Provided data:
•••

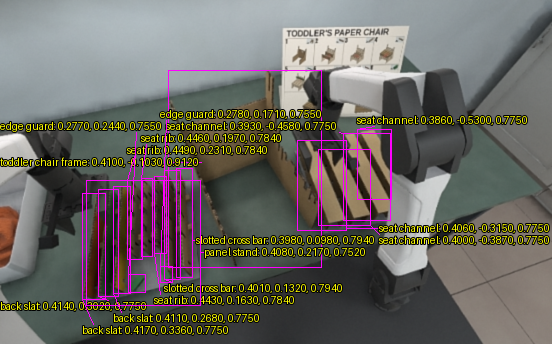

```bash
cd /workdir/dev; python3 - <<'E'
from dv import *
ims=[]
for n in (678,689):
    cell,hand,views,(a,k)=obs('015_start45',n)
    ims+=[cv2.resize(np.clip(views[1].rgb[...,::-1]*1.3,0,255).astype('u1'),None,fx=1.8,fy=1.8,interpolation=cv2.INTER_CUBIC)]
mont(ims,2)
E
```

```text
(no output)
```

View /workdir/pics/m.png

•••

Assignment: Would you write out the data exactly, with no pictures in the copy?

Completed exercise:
```bash
cd /workdir/dev; python3 - <<'E'
from dv import *
ims=[]
for n in (678,689):
    cell,hand,views,(a,k)=obs('015_start45',n)
    ims+=[cv2.resize(np.clip(views[1].rgb[...,::-1]*1.3,0,255).astype('u1'),None,fx=1.8,fy=1.8,interpolation=cv2.INTER_CUBIC)]
mont(ims,2)
E
```

```text
(no output)
```

View /workdir/pics/m.png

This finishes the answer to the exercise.